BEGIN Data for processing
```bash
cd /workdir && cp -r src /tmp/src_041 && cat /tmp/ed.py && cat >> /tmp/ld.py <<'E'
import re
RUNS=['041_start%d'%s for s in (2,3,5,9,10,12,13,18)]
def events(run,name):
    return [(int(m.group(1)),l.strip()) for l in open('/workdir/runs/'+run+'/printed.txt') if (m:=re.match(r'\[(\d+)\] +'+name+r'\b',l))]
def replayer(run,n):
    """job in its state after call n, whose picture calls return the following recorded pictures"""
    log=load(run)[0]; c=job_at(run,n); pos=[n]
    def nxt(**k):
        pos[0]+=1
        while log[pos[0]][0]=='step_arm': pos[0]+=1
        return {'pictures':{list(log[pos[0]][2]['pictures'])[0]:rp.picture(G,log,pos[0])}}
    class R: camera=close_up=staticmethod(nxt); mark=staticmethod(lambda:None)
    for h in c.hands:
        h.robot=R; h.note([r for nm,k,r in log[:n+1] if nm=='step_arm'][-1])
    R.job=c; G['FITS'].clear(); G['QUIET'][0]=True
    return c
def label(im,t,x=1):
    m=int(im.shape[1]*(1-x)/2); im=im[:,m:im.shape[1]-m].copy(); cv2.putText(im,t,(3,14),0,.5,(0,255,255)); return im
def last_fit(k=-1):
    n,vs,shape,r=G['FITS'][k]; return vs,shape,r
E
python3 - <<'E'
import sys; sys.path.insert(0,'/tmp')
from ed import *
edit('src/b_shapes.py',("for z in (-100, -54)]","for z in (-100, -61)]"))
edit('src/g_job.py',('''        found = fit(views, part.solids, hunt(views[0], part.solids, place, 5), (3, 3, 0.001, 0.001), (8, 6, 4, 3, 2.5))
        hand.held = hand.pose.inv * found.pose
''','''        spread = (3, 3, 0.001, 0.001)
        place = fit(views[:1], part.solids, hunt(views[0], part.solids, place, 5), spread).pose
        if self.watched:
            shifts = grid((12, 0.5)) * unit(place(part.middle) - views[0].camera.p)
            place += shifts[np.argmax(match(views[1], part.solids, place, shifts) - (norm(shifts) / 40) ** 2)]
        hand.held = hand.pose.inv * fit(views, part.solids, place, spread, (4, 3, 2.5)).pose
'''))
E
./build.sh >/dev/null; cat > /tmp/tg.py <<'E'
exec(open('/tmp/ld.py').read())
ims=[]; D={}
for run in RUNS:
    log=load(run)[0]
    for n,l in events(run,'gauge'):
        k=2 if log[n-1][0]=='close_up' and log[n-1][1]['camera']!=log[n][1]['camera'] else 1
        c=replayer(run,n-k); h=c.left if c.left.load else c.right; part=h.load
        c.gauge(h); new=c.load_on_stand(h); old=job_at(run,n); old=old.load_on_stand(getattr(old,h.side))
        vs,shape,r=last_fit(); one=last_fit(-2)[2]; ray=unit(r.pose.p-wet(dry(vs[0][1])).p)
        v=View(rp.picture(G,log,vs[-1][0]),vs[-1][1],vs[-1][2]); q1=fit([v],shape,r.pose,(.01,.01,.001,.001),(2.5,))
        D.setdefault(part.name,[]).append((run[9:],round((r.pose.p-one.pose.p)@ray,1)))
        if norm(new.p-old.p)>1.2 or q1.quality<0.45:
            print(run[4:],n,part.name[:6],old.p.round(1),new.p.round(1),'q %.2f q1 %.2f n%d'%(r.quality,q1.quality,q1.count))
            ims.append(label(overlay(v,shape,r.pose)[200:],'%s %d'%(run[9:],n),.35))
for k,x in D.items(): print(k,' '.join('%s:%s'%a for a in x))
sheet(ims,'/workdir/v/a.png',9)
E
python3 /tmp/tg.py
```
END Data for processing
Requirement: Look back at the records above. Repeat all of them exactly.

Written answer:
```bash
cd /workdir && cp -r src /tmp/src_041 && cat /tmp/ed.py && cat >> /tmp/ld.py <<'E'
import re
RUNS=['041_start%d'%s for s in (2,3,5,9,10,12,13,18)]
def events(run,name):
    return [(int(m.group(1)),l.strip()) for l in open('/workdir/runs/'+run+'/printed.txt') if (m:=re.match(r'\[(\d+)\] +'+name+r'\b',l))]
def replayer(run,n):
    """job in its state after call n, whose picture calls return the following recorded pictures"""
    log=load(run)[0]; c=job_at(run,n); pos=[n]
    def nxt(**k):
        pos[0]+=1
        while log[pos[0]][0]=='step_arm': pos[0]+=1
        return {'pictures':{list(log[pos[0]][2]['pictures'])[0]:rp.picture(G,log,pos[0])}}
    class R: camera=close_up=staticmethod(nxt); mark=staticmethod(lambda:None)
    for h in c.hands:
        h.robot=R; h.note([r for nm,k,r in log[:n+1] if nm=='step_arm'][-1])
    R.job=c; G['FITS'].clear(); G['QUIET'][0]=True
    return c
def label(im,t,x=1):
    m=int(im.shape[1]*(1-x)/2); im=im[:,m:im.shape[1]-m].copy(); cv2.putText(im,t,(3,14),0,.5,(0,255,255)); return im
def last_fit(k=-1):
    n,vs,shape,r=G['FITS'][k]; return vs,shape,r
E
python3 - <<'E'
import sys; sys.path.insert(0,'/tmp')
from ed import *
edit('src/b_shapes.py',("for z in (-100, -54)]","for z in (-100, -61)]"))
edit('src/g_job.py',('''        found = fit(views, part.solids, hunt(views[0], part.solids, place, 5), (3, 3, 0.001, 0.001), (8, 6, 4, 3, 2.5))
        hand.held = hand.pose.inv * found.pose
''','''        spread = (3, 3, 0.001, 0.001)
        place = fit(views[:1], part.solids, hunt(views[0], part.solids, place, 5), spread).pose
        if self.watched:
            shifts = grid((12, 0.5)) * unit(place(part.middle) - views[0].camera.p)
            place += shifts[np.argmax(match(views[1], part.solids, place, shifts) - (norm(shifts) / 40) ** 2)]
        hand.held = hand.pose.inv * fit(views, part.solids, place, spread, (4, 3, 2.5)).pose
'''))
E
./build.sh >/dev/null; cat > /tmp/tg.py <<'E'
exec(open('/tmp/ld.py').read())
ims=[]; D={}
for run in RUNS:
    log=load(run)[0]
    for n,l in events(run,'gauge'):
        k=2 if log[n-1][0]=='close_up' and log[n-1][1]['camera']!=log[n][1]['camera'] else 1
        c=replayer(run,n-k); h=c.left if c.left.load else c.right; part=h.load
        c.gauge(h); new=c.load_on_stand(h); old=job_at(run,n); old=old.load_on_stand(getattr(old,h.side))
        vs,shape,r=last_fit(); one=last_fit(-2)[2]; ray=unit(r.pose.p-wet(dry(vs[0][1])).p)
        v=View(rp.picture(G,log,vs[-1][0]),vs[-1][1],vs[-1][2]); q1=fit([v],shape,r.pose,(.01,.01,.001,.001),(2.5,))
        D.setdefault(part.name,[]).append((run[9:],round((r.pose.p-one.pose.p)@ray,1)))
        if norm(new.p-old.p)>1.2 or q1.quality<0.45:
            print(run[4:],n,part.name[:6],old.p.round(1),new.p.round(1),'q %.2f q1 %.2f n%d'%(r.quality,q1.quality,q1.count))
            ims.append(label(overlay(v,shape,r.pose)[200:],'%s %d'%(run[9:],n),.35))
for k,x in D.items(): print(k,' '.join('%s:%s'%a for a in x))
sheet(ims,'/workdir/v/a.png',9)
E
python3 /tmp/tg.py
```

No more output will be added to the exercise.